Mastering AI-Assisted Coding: A Step-by-Step Guide to Agentic Engineering
Introduction
Artificial intelligence has transformed the way we approach software development. However, the real breakthrough isn’t about writing code faster—it’s about verifying correctness at speed. Drawing from the latest insights by industry experts like Chris Parsons and Birgitta Böckeler, this step-by-step guide will help you shift from passive "vibe coding" to proactive agentic engineering. You’ll learn how to harness AI tools, build verifiable workflows, and become the kind of developer who trains the AI rather than being replaced by it.

What You Need
- AI coding agent (e.g., Claude Code or Codex CLI)—these tools provide inner harness capabilities for safe code generation.
- Automated testing framework (e.g., pytest, Jest) to run fast feedback loops.
- Static analysis and type checker (mypy, ESLint) to catch issues before runtime.
- Version control (Git) to track small changes.
- Documentation generator (Sphinx, JSDoc) to enforce documentation standards.
- A realistic development environment that mirrors production where possible.
- Time to invest in setting up review surfaces and harness infrastructure.
Step 1: Understand the Core Mindset Shift
Many developers fall into vibe coding—using AI to generate code that looks plausible, then shipping it without deep inspection. The modern approach is agentic engineering: you treat the AI as a capable but fallible assistant that must be guided and verified.
Your goal is no longer "how fast can I build?" but "how fast can I tell whether this is right?" This changes where you invest: build better review surfaces, not better prompts. Make feedback unnecessary where you can by having the agent verify against a realistic environment before it asks a human, and make feedback instant where you cannot.
Step 2: Choose and Configure Your AI Tool
Start with a tool that supports agentic workflows. Two recommended options are Claude Code and Codex CLI. Both offer inner harness features—guardrails that constrain the AI’s output based on your project’s rules.
Configure your tool to:
- Keep generated code changes small and granular.
- Enforce documentation generation after every modification.
- Run tests automatically before presenting results for human review.
- Use a type checker and linter as part of the generation pipeline.
Step 3: Build a Robust Inner Harness
The inner harness is your safety net. It includes:
- Automated tests that run on every change.
- Static analysis to catch code issues.
- Computational sensors (e.g., test coverage, performance metrics) that give real-time feedback.
- Documentation rules that must be met before a change is considered complete.
As Chris Parsons notes, “Verified” no longer means just “read by you.” With modern agent throughput, it means “checked by tests, by type checkers, by automated gates, or by you where your judgement matters.” The check still happens—it just doesn’t always happen in your head.

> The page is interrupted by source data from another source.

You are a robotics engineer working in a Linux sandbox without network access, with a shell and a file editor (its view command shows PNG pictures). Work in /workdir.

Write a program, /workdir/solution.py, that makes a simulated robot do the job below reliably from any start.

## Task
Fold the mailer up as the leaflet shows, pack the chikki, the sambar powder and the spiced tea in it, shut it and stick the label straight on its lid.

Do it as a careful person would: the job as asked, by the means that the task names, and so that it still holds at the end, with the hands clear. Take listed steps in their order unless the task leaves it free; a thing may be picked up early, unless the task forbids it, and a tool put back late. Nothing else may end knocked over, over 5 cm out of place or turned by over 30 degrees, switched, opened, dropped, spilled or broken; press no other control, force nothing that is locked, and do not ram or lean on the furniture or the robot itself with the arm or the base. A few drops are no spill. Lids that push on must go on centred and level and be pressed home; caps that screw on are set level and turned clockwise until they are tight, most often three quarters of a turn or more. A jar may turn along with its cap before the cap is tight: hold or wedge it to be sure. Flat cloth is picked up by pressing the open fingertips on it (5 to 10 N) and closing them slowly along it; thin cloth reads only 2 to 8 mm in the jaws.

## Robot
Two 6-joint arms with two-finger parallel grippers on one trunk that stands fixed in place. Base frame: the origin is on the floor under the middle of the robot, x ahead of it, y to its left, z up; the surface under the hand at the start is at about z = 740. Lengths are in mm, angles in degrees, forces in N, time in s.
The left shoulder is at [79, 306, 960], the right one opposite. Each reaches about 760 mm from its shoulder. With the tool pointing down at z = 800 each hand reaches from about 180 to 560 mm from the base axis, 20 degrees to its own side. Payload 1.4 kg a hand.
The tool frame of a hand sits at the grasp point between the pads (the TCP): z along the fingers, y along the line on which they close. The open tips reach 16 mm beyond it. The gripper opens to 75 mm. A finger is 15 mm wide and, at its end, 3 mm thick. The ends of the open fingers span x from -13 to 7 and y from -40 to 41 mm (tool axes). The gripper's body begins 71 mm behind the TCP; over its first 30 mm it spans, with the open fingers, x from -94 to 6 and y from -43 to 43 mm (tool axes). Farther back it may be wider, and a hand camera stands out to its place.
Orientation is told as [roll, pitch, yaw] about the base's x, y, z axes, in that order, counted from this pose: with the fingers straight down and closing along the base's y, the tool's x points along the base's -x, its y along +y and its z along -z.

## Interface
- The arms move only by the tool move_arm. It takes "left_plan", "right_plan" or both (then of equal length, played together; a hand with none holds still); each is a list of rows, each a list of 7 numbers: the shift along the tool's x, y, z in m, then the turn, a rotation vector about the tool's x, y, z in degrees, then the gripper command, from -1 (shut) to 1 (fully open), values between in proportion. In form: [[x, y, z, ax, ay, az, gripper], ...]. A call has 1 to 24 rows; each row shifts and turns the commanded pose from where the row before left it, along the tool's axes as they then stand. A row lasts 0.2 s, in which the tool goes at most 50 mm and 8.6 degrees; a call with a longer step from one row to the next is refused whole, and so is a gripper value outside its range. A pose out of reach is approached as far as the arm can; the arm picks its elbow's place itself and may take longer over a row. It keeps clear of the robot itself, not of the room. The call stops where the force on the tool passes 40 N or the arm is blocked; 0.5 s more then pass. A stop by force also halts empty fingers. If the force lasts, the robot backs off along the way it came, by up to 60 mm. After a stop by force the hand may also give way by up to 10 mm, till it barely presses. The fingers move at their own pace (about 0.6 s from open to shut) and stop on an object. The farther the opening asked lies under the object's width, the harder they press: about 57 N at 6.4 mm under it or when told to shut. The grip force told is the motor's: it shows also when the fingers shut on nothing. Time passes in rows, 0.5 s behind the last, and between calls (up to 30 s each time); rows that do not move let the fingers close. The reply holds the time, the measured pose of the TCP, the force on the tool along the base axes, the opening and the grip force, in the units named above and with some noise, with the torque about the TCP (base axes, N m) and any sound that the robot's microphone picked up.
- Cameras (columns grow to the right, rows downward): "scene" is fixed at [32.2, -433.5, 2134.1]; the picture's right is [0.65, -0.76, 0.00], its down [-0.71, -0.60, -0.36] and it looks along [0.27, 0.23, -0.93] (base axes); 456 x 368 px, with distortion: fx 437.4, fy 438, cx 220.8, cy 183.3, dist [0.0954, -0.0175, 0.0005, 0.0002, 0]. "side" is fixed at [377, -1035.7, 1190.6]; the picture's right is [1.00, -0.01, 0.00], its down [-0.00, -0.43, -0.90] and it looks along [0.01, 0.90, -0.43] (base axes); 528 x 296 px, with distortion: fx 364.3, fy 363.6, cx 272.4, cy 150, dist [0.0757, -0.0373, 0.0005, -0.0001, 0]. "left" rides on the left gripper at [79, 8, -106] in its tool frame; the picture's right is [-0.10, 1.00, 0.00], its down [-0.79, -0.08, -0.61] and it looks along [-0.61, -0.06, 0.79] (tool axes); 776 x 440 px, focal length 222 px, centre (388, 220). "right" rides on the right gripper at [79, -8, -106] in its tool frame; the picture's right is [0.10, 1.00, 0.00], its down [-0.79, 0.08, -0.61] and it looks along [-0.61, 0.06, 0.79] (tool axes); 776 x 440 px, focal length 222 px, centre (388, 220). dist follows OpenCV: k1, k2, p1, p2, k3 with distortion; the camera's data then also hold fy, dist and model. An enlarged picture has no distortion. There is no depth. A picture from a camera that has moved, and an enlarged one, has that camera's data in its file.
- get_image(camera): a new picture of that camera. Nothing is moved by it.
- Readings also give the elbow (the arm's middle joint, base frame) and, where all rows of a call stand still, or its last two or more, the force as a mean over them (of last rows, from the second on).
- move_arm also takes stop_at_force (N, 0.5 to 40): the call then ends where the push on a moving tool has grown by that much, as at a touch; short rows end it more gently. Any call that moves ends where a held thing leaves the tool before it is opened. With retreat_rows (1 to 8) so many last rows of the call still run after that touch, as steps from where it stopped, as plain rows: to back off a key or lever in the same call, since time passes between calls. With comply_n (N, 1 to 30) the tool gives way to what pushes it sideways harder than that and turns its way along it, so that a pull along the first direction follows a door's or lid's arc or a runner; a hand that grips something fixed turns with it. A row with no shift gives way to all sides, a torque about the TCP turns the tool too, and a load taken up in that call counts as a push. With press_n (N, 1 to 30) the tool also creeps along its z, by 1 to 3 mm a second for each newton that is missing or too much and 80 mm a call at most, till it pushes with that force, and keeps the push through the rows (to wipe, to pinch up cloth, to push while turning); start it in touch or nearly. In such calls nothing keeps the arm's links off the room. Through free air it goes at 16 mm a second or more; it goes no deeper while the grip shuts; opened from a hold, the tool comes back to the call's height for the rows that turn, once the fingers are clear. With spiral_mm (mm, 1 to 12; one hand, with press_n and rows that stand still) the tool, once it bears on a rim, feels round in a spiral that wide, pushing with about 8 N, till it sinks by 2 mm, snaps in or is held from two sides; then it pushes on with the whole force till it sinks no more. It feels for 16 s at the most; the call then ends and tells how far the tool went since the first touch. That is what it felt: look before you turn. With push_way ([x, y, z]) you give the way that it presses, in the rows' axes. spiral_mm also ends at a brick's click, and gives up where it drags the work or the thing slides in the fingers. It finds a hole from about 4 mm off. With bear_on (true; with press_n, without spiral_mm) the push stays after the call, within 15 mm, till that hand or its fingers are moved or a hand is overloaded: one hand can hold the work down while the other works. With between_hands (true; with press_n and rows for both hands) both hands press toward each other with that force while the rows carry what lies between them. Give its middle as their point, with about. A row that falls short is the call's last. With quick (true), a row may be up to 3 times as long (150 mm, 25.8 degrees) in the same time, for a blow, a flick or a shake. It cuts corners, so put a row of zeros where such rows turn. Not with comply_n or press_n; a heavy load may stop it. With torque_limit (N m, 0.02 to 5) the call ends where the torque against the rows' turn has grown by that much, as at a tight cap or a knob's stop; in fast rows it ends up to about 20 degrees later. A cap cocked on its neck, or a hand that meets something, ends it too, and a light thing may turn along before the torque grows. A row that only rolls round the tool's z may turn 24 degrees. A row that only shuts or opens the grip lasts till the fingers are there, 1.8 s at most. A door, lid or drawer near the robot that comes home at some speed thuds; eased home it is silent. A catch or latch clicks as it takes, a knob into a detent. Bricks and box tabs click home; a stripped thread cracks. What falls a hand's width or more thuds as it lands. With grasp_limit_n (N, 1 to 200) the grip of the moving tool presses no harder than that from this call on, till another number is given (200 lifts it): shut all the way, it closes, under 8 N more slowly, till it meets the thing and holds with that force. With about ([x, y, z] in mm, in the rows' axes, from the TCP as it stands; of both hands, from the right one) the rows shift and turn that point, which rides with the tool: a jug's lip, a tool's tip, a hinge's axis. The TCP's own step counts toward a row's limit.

Step 4: Keep Changes Small and Document Ruthlessly
Just as in classic software engineering, small changes are easier to verify. Instruct your AI agent to:
- Break down tasks into atomic commits.
- Write or update documentation for every change.
- Commit after each verified step.
This practice not only makes verification faster but also trains the AI to produce cleaner, more maintainable code over time.
Step 5: Implement a Verification-First Workflow
The game has shifted from building speed to verification speed. Design your pipeline so that:
- Each AI-generated change triggers automated tests and checks within seconds.
- Feedback loops are tight—ideally under a minute.
- Human review is reserved for decisions that require judgment, not for routine correctness checks.
A team that can generate five approaches and verify all five in an afternoon will outpace a team that generates one and waits a week for feedback. Invest in automation that makes verification instantaneous.
Step 6: Train the AI by Shaping Its Behavior
Your role as a senior developer is to turn the AI into a reliable pair programmer. This means:
- Providing clear, project-specific guardrails (coding standards, architecture patterns, etc.).
- Reviewing the AI’s output systematically and feeding corrections back.
- Building a library of reusable prompts and rules that encode your team’s best practices.
When the AI produces correct diffs on the first try, your job evolves from reviewing code to shaping the harness that produces good code. That work compounds—each improvement makes every future generation better.
Step 7: Evolve Your Role from Reviewer to Harness Shaper
If you are a senior engineer worried about becoming a mere diff approver, the way out is to make yourself the person who trains the AI so the diffs are right from the start. Focus on:
- Designing the inner harness and review surfaces.
- Teaching other developers how to work effectively with AI.
- Being measured on the quality of the harness, not on the number of lines reviewed.
This role compounds in a way that reviewing never will. Watch the conversation between Birgitta Böckeler and Chris Ford on harness engineering for deeper insights—they discuss computational sensors and how to integrate them into your workflow.
Tips for Success
- Start small. Pick one project or module to pilot this workflow.
- Measure verification speed. Track the time from change generation to human sign-off.
- Invest in review surfaces. A dashboard that shows test results, static analysis, and coverage is more valuable than a perfect prompt.
- Document your harness. Share your configuration and best practices with your team.
- Embrace the shift. Your job isn’t disappearing—it’s transforming into a higher-impact role.